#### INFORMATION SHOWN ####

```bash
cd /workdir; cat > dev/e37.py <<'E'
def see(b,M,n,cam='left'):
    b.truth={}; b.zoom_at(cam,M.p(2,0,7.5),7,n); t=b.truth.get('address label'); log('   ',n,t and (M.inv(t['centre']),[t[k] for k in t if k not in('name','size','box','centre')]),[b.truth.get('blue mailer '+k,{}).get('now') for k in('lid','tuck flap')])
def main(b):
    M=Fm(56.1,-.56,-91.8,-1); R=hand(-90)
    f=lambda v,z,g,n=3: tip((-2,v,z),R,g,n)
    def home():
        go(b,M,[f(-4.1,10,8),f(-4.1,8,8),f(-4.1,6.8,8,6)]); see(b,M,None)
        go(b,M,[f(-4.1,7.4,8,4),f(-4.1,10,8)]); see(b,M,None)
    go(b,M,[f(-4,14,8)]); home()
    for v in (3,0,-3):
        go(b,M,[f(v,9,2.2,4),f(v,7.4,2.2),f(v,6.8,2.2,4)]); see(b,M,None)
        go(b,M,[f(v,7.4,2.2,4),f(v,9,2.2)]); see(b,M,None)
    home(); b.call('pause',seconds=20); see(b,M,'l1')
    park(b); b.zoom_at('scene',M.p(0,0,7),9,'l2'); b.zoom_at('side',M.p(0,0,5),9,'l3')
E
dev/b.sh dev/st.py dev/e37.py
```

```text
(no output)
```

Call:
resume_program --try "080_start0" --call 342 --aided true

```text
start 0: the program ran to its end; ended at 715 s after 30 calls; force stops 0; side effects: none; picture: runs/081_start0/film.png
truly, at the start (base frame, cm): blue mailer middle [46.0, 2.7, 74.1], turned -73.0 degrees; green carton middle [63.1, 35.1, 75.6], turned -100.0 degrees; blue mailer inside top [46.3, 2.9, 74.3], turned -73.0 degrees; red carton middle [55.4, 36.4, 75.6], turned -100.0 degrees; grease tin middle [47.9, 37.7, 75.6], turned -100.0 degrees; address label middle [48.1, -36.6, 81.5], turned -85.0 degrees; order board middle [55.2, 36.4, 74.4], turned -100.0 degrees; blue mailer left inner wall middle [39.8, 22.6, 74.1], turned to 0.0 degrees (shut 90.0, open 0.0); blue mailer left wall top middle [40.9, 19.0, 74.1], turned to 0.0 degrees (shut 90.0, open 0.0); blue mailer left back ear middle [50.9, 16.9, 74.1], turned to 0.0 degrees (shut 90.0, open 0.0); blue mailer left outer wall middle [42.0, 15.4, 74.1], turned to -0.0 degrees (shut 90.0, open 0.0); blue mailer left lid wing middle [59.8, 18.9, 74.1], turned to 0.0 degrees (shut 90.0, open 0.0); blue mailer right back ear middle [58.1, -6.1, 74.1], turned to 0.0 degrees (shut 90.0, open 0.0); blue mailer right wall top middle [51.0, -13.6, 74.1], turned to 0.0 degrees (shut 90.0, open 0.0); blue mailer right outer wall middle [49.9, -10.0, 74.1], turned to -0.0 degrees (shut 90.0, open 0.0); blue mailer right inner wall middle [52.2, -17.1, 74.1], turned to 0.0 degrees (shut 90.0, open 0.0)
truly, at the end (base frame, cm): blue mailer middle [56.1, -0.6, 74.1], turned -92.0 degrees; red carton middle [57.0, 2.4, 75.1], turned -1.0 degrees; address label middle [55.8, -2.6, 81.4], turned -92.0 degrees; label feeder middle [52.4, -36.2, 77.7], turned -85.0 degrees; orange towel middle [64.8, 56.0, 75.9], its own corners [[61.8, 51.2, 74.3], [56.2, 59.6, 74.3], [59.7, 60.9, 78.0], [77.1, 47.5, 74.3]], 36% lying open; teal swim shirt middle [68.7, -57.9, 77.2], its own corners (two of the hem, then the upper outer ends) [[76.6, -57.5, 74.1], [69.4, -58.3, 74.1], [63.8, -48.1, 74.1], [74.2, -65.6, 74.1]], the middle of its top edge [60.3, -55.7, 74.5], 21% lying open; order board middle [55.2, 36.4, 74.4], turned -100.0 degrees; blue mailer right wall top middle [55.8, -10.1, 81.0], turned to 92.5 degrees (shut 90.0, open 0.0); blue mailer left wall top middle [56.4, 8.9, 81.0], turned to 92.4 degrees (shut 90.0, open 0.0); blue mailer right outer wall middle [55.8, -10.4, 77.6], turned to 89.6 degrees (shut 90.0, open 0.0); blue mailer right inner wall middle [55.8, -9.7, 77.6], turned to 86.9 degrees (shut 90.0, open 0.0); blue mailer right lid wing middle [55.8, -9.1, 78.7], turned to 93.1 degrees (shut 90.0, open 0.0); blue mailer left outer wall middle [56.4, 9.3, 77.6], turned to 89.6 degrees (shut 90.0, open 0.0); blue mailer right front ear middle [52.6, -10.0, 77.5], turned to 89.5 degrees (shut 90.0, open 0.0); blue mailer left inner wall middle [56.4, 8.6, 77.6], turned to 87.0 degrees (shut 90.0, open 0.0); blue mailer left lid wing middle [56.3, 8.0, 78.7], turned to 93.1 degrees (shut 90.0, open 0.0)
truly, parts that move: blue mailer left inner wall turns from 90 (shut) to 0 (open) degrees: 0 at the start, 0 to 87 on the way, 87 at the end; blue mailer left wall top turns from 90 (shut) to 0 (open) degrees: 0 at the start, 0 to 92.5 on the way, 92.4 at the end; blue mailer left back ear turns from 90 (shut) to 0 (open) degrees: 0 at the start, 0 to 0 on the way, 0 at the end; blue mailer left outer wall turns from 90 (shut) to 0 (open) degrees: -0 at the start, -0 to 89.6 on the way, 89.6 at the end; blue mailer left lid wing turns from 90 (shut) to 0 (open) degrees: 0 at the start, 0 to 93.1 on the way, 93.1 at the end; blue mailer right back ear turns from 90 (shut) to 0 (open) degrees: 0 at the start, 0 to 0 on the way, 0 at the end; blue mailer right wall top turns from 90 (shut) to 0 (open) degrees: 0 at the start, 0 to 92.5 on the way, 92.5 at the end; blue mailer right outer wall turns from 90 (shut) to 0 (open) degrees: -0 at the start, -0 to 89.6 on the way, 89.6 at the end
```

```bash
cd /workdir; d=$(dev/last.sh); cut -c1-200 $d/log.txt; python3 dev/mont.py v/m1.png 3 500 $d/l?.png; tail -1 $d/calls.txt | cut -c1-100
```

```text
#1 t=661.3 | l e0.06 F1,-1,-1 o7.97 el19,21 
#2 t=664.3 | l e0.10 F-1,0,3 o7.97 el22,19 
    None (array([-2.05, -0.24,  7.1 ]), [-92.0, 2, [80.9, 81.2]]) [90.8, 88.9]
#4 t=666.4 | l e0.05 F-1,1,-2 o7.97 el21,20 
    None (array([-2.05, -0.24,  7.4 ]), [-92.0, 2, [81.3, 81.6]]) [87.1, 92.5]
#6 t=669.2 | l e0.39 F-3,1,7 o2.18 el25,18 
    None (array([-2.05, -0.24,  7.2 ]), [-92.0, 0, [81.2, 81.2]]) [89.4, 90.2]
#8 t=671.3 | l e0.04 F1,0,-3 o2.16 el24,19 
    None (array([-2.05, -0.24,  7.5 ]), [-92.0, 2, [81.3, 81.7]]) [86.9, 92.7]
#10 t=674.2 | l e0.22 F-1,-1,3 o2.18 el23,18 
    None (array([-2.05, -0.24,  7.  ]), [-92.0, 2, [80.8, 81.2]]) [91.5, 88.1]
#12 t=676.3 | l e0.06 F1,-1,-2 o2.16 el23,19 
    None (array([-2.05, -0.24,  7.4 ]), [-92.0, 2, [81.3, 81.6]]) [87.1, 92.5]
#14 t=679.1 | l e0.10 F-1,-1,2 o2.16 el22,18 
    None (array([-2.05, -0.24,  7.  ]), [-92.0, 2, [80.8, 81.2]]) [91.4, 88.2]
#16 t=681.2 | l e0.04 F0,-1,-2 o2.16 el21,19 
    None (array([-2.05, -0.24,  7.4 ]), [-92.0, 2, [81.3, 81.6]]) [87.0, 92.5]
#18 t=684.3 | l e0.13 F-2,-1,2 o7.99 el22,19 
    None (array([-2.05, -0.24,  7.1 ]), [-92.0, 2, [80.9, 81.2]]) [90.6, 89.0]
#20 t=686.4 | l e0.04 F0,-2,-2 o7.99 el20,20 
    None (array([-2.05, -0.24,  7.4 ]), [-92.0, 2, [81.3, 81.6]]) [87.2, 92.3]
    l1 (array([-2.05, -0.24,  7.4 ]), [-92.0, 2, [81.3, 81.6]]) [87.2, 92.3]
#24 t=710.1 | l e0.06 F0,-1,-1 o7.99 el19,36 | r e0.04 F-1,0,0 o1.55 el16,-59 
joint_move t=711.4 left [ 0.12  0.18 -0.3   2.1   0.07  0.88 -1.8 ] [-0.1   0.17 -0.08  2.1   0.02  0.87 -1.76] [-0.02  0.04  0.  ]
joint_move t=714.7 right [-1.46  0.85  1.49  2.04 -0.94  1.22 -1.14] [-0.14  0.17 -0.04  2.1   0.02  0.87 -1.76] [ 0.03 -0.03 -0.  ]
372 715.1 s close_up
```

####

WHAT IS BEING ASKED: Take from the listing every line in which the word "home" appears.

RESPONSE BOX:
    def home():
    go(b,M,[f(-4,14,8)]); home()
    home(); b.call('pause',seconds=20); see(b,M,'l1')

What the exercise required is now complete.